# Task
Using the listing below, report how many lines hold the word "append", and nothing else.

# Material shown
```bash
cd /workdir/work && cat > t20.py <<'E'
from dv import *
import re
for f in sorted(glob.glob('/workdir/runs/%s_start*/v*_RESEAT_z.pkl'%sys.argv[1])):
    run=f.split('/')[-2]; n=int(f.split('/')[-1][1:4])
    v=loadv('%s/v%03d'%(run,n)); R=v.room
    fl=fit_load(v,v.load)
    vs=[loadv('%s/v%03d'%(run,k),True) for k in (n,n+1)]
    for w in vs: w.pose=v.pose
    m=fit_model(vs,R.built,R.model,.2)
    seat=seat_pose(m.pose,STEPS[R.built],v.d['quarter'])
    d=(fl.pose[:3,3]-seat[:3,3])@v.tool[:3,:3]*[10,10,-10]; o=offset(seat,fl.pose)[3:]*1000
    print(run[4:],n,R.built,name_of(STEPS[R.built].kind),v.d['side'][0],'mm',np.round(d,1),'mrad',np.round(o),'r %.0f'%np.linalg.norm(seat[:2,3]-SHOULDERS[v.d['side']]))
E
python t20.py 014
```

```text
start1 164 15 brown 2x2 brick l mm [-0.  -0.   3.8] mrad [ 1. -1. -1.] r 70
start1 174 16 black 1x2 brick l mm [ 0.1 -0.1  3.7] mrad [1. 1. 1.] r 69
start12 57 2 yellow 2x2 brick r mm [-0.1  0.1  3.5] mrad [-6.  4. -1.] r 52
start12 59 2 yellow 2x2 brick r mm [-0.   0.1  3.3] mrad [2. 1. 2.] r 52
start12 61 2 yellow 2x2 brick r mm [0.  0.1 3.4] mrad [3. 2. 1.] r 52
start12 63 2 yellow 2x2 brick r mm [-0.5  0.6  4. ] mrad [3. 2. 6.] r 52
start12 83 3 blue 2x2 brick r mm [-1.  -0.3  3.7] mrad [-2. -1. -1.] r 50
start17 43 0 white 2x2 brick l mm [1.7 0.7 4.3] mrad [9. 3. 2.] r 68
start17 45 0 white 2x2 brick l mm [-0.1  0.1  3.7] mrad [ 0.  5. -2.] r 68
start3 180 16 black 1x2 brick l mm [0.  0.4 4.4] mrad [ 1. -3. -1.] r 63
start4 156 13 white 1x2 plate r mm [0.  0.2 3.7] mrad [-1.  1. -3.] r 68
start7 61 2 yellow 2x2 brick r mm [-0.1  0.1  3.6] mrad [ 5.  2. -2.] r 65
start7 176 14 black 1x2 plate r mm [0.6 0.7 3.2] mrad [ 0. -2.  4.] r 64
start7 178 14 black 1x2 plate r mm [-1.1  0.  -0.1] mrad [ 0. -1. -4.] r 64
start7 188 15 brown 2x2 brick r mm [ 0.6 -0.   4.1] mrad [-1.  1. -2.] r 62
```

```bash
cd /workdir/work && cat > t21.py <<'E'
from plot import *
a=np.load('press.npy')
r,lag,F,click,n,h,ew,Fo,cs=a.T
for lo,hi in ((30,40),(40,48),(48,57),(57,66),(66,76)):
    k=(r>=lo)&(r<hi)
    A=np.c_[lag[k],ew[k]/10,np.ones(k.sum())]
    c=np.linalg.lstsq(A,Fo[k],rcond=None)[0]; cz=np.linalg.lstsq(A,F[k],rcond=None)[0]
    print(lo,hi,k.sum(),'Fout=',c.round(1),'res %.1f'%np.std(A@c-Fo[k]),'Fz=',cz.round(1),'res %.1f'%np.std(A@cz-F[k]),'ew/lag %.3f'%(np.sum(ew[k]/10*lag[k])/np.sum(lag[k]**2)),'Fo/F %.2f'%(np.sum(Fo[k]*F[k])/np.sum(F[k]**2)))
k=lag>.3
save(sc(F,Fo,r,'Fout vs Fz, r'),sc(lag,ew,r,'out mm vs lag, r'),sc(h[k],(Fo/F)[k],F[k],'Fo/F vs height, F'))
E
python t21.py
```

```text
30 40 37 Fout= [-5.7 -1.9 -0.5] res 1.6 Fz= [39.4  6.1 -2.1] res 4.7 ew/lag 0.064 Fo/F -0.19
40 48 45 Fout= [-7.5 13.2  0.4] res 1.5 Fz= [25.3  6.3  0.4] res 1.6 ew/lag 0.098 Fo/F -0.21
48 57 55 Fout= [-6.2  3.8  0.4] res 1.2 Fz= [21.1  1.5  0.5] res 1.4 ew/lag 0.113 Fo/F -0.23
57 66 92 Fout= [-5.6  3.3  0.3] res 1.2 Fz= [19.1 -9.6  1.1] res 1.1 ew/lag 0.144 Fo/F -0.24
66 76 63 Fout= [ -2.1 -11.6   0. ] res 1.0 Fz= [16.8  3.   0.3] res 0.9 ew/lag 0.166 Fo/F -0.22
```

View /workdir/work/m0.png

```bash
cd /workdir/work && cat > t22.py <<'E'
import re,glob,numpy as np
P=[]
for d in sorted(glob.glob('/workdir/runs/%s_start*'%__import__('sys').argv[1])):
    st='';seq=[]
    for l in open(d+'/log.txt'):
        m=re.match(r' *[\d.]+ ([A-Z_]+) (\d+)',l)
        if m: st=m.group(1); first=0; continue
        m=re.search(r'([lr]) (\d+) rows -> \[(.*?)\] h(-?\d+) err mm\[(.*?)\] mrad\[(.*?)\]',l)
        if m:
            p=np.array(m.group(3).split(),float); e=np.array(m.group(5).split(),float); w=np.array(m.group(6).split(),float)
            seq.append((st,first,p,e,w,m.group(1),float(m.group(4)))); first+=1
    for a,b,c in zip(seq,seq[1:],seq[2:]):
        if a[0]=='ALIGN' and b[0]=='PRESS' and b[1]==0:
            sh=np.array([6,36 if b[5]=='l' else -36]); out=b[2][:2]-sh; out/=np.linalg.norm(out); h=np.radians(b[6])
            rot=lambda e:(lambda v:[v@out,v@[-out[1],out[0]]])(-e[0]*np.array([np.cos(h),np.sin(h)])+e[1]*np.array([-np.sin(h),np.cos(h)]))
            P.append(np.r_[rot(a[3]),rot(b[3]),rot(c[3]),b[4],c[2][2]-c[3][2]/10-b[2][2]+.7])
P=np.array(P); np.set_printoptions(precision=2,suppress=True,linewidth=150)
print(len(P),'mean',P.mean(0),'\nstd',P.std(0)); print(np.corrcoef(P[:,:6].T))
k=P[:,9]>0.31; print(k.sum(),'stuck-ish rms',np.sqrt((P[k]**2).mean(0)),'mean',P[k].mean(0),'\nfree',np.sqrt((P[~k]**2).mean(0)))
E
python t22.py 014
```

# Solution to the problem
2